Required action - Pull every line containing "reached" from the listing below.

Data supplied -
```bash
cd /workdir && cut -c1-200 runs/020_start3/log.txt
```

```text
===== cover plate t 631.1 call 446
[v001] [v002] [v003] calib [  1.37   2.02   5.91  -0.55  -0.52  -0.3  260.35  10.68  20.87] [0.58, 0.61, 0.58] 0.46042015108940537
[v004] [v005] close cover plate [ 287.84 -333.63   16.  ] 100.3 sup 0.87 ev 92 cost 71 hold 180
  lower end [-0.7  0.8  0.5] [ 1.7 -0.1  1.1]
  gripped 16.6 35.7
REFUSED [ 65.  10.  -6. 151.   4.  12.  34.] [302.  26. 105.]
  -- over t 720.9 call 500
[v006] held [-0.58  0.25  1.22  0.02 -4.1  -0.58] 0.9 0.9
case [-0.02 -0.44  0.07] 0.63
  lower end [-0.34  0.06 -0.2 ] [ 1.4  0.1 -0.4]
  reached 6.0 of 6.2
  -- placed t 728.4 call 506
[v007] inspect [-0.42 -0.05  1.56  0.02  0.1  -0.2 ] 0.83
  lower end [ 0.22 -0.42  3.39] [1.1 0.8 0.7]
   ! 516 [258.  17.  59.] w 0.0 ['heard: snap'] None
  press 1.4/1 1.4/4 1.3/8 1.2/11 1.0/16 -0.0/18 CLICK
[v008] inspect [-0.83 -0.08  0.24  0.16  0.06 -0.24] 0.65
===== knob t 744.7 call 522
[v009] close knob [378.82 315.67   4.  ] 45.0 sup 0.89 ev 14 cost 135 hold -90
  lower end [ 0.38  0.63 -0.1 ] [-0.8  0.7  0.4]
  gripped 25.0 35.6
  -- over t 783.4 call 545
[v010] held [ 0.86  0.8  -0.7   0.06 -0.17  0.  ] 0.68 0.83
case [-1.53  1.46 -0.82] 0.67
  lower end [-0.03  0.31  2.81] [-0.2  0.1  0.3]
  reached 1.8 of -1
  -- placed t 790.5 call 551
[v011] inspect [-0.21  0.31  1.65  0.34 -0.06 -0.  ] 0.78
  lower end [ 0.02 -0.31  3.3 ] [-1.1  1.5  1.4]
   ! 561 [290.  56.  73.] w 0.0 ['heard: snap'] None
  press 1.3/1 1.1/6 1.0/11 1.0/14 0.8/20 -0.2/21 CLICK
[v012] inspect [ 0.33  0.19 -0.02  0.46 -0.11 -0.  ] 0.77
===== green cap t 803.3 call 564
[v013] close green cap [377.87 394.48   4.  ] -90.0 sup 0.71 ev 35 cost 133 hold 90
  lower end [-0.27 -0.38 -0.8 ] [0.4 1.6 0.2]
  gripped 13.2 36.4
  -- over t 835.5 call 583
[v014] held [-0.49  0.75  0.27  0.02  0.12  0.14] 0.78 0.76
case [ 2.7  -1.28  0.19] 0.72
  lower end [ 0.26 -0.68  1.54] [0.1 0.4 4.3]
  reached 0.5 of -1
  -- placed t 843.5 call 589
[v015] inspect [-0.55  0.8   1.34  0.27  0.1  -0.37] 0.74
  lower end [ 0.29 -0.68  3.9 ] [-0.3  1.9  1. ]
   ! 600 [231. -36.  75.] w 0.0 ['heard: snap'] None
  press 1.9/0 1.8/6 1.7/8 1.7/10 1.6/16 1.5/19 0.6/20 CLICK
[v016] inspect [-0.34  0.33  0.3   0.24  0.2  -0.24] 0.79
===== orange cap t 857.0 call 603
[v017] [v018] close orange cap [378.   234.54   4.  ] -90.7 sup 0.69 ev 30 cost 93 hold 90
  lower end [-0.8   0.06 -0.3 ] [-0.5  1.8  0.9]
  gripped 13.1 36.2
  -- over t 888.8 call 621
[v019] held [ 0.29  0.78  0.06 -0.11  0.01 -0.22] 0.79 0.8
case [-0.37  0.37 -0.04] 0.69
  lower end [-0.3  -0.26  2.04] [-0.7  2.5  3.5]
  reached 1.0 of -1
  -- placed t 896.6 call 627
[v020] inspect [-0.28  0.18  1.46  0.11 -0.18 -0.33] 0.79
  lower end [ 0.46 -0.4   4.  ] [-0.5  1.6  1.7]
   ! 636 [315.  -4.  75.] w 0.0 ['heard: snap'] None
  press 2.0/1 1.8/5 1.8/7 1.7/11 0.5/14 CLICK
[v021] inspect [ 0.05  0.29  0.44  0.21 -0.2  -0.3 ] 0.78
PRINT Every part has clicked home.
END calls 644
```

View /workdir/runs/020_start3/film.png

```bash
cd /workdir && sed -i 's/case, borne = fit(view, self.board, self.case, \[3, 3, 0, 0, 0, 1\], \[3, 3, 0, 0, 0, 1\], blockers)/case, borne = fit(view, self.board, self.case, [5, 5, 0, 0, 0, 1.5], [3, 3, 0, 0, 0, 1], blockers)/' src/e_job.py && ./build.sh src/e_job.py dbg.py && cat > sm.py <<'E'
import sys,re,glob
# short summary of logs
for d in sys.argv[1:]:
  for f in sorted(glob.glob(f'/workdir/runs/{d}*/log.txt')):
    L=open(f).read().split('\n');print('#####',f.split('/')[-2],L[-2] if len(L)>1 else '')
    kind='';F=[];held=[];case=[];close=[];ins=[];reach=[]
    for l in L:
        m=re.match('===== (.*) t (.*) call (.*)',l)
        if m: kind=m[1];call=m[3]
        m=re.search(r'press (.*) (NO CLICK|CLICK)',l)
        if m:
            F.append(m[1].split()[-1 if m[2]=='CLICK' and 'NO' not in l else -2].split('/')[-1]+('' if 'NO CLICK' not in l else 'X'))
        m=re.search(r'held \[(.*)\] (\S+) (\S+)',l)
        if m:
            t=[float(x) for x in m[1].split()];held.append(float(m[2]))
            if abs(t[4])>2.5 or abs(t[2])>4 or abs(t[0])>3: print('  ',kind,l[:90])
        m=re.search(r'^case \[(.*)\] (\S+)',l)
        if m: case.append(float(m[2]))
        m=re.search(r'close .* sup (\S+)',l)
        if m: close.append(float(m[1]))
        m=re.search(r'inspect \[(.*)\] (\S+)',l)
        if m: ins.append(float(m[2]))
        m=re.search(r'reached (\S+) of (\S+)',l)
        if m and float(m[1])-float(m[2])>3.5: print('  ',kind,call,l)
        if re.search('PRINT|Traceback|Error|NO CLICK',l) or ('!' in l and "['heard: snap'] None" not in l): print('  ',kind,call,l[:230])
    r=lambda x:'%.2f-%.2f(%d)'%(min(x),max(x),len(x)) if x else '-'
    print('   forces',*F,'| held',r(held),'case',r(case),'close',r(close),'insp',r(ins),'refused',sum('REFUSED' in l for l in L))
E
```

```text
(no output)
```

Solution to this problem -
  reached 6.0 of 6.2
  reached 1.8 of -1
  reached 0.5 of -1
  reached 1.0 of -1
        m=re.search(r'reached (\S+) of (\S+)',l)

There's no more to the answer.